Ein halbes Jahrhundert ist seit der ersten Auflage vergangen. Es gibt kaum einen Gedanken dieses „aufreizenden“ Werkes, der seitdem nicht bestritten, aber auch kaum einen, der wirklich widerlegt wurde. „Es ist — selbstverständlich — ganz klar, daß die Träume durchaus nicht immer Wunscherfüllungen sind!“ — kann man in jeder Kritik lesen, und man will damit nicht die Ausnahmen erweitern, die Freud selbst angeführt hat, sondern die ganze Grundidee anzweifeln. Aber wenn man dann bei einem Traum, von dem man es gar nicht dachte, die Wunscherfüllung doch entdeckt, ist es ärgerlich. „Es stimmt nicht“, — aber bis heute hat noch keiner präzise angeben können, was nicht stimmt, und wie eigentlich der dauernd genannte „Kern“ der Freudschen Lehre aussieht, der als eine geniale Entdeckung „auch heute noch“ anzuerkennen ist. Meist liegt es so: mit Freud kommen sich die Analytiker einseitig und unkritisch vor, — gegen ihn fühlen sie sich erst recht nicht wohl. Die meisten Jungianer zum Beispiel wenden sich gai nicht präzise gegen ihn, sondern gehen an ihm vorbei —, was sie nicht ganz mit Recht „über ihn hinaus“ nennen.

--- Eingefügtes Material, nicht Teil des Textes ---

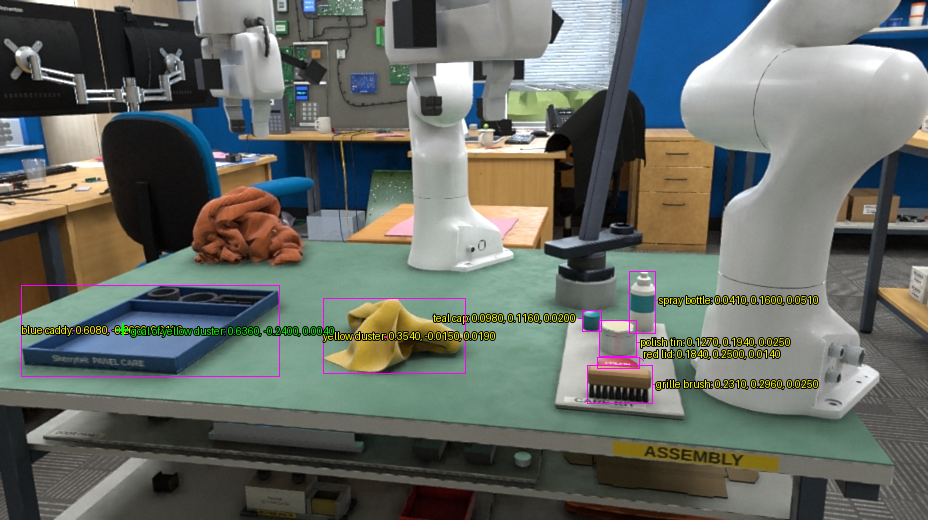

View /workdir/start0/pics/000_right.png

Wenn ein Gedanke Freuds als zu einseitig, radikal oder eng verworfen wurde, bedeutete das immer erstaunlich wenig. Und es „traf“ auch immer nur sehr oberflächlich. Darum ist bis heute weder in der Freudschen Orthodoxie, noch bei den Kritikern eine klare und überzeugende „revidierte Freudsche Traumdeutung“ erschienen.